Amasa J. Parker Writes A Letter To His Wife

On December 31, 1837, Democrat Amasa J. Parker, Congressman from New York, sat down at his quarters in Mrs.

Pittman's boarding house in Washington, D.C. to write a letter to his wife, miles away at their Catskills home in Delhi, New York.

Parker's letter of December 31 includes a seating chart indicating Mrs. Pittman's regular diners, a group that included future presidents Millard Fillmore of New York and James Buchanan of Pennsylvania.

Parker was elected as a Democrat to the 25th United States Congress, serving from March 4, 1837, to March 3, 1839, as the representative from Delaware and Broome counties. Afterwards he resumed the practice of law. In 1844, he moved to Albany, New York and was Judge of the Third Circuit from 1844 to 1847. In 1847 he was elected a justice of the New York Supreme Court for the third district, and in 1854 was one of the ex officio judges of the New York Court of Appeals.

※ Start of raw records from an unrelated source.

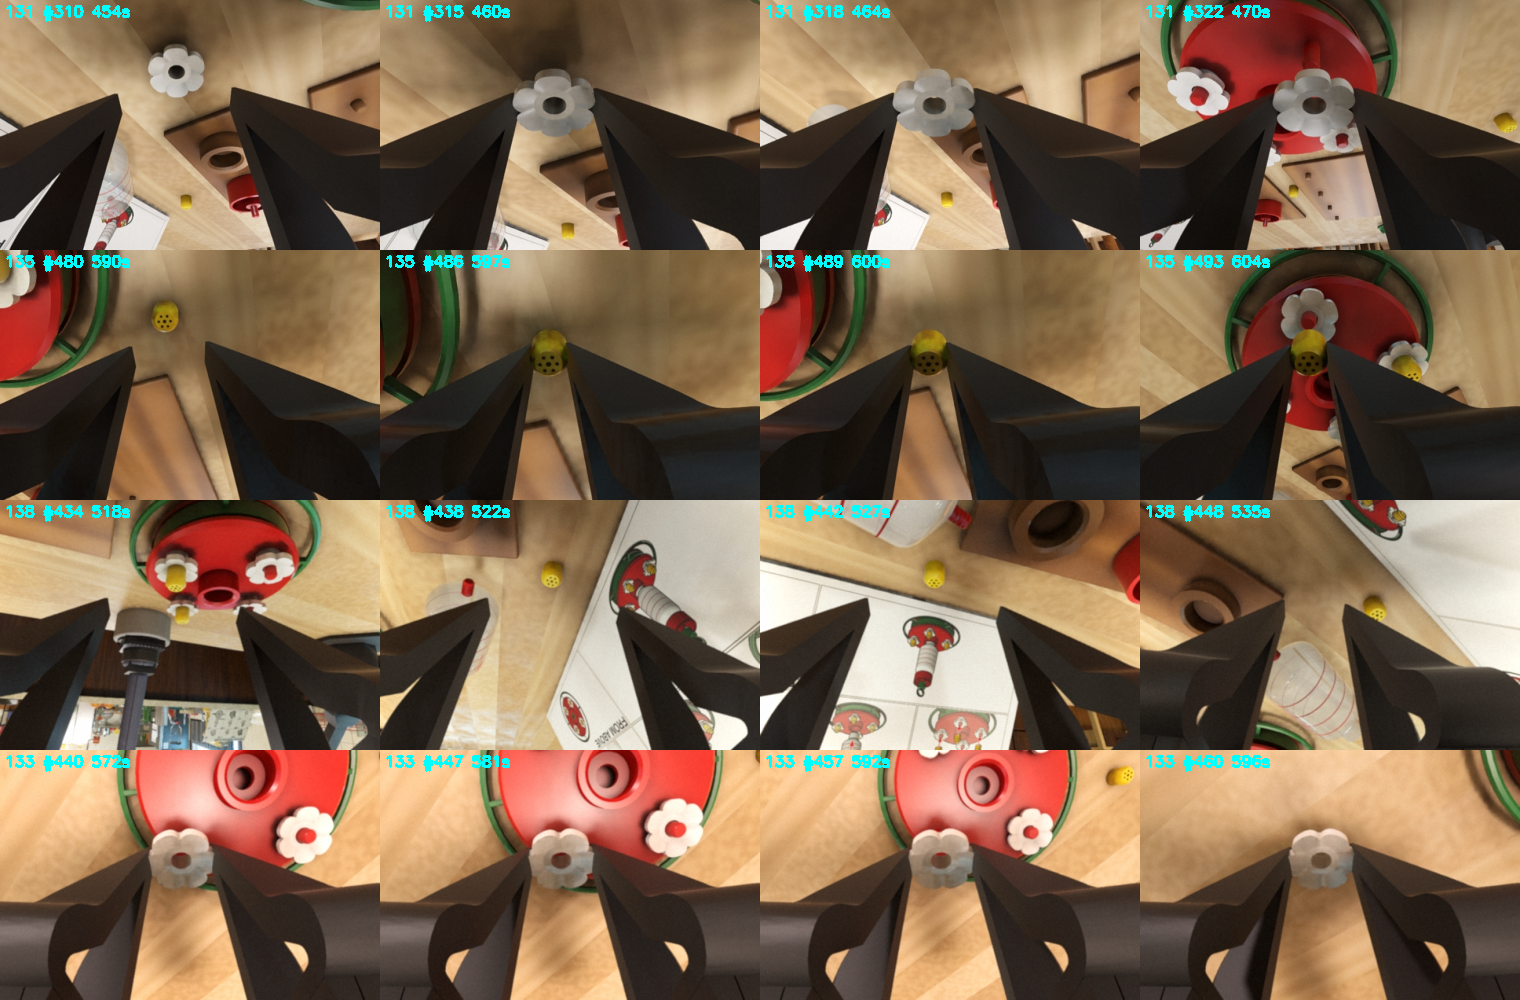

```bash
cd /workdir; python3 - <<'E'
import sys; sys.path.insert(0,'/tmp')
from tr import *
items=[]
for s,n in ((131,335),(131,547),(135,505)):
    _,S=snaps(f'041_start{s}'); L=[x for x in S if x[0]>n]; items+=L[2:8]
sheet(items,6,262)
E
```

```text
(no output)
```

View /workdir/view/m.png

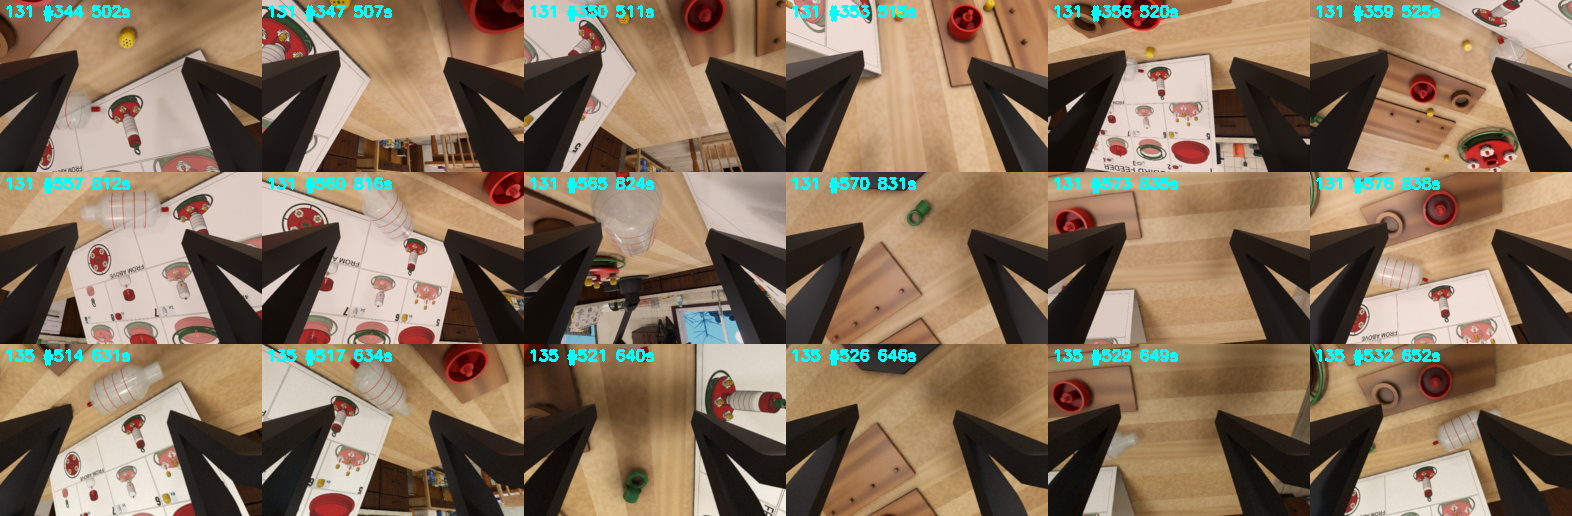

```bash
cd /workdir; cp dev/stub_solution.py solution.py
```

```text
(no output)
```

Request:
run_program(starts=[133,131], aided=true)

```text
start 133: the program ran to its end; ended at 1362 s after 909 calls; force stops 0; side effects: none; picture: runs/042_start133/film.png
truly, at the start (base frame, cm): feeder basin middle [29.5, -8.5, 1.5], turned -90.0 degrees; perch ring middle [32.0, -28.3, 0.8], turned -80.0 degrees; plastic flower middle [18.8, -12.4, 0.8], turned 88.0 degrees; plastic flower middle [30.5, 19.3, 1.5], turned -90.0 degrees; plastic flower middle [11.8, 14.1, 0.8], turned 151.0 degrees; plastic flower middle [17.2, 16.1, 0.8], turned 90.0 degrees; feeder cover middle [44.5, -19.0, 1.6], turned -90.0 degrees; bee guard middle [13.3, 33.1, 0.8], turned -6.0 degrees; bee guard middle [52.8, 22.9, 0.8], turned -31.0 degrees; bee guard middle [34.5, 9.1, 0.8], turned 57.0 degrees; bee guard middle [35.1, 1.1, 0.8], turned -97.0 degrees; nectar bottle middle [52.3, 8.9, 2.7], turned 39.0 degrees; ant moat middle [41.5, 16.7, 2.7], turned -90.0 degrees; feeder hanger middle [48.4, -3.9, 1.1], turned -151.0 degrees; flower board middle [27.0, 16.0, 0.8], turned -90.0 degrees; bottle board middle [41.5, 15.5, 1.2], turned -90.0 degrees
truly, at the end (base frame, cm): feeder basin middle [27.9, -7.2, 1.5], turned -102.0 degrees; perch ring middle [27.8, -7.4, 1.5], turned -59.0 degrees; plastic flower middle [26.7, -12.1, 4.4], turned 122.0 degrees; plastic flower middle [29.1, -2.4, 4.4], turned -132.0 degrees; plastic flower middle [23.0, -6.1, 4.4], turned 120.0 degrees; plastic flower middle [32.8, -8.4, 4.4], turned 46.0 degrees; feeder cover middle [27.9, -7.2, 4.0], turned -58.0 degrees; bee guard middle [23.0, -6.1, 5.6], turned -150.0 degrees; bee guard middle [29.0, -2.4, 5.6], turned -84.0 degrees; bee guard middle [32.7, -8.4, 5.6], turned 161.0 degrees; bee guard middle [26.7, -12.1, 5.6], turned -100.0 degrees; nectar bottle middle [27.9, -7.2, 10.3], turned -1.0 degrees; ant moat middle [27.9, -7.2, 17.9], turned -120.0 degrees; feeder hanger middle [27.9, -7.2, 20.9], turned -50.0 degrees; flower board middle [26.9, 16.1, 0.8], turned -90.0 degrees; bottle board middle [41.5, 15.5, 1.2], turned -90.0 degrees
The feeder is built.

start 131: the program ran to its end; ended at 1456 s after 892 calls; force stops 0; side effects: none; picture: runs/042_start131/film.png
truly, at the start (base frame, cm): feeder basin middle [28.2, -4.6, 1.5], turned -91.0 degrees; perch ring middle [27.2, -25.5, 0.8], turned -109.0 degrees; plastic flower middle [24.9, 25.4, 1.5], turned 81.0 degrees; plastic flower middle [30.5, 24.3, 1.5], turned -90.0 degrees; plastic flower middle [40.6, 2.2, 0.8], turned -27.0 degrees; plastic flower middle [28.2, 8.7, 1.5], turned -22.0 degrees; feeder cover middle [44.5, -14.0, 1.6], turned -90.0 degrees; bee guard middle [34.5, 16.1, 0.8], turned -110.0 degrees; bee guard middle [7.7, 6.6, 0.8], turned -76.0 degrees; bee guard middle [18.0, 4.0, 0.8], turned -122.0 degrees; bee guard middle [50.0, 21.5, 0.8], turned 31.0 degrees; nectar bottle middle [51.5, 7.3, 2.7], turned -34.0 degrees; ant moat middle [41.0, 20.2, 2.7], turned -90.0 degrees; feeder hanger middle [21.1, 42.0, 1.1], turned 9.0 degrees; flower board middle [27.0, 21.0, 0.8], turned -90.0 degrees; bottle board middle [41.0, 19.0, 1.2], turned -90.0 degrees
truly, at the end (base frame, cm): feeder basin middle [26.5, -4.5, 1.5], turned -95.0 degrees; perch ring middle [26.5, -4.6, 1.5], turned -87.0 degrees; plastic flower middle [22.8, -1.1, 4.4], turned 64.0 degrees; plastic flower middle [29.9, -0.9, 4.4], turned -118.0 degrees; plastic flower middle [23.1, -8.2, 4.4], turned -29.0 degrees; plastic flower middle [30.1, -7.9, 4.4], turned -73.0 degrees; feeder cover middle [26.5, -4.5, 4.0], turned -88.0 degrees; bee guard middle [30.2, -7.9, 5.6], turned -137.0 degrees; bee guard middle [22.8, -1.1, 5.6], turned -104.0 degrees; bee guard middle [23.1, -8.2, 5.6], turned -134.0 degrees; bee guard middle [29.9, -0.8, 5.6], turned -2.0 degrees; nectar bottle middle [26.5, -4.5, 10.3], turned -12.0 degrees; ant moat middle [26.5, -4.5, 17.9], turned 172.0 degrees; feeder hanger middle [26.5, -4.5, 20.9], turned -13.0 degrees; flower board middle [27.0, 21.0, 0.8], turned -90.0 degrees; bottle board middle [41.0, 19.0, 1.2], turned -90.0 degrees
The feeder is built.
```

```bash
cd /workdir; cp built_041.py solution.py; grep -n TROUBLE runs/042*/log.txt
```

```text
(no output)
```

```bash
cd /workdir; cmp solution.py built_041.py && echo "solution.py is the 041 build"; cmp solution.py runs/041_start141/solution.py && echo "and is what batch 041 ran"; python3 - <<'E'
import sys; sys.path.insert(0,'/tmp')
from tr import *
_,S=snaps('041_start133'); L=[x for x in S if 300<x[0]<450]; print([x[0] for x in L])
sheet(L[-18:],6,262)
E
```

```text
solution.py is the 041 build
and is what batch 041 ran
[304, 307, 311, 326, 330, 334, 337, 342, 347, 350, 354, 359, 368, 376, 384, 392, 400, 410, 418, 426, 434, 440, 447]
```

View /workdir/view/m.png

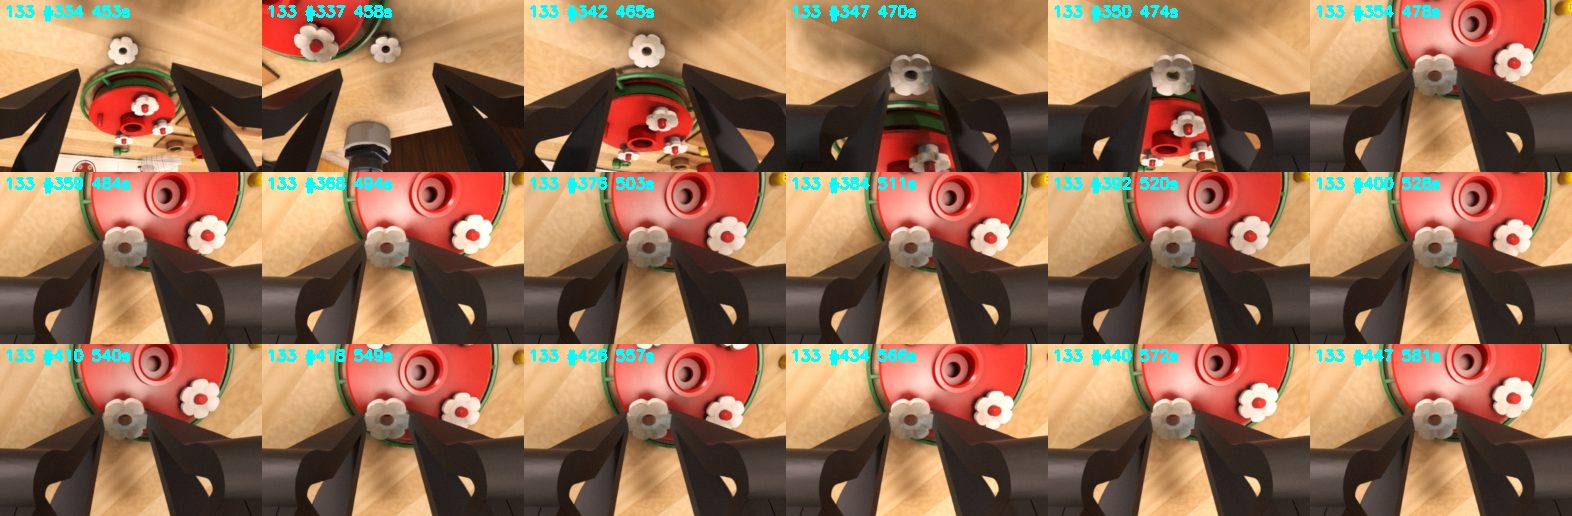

He was one of the founders of the Albany (New York) Law School in 1851. He was twice defeated as a Democratic candidate for Governor of New York, in 1856 by Republican John Alsop King, and in 1858 by Republican Edwin D. Morgan. He was a delegate to the New York State Constitutional Convention of 1867.

He married Harriet Langdon Roberts, granddaughter of Woodbury Langdon, one of New Hampshire's representatives to the Continental Congress. They had four children, among them General Amasa J. Parker, Jr. of the National Guards of the State of New York, and Mary Parker who married Erastus Corning (1827-1897) and was the mother of Edwin Corning.

He was buried at the Albany Rural Cemetery.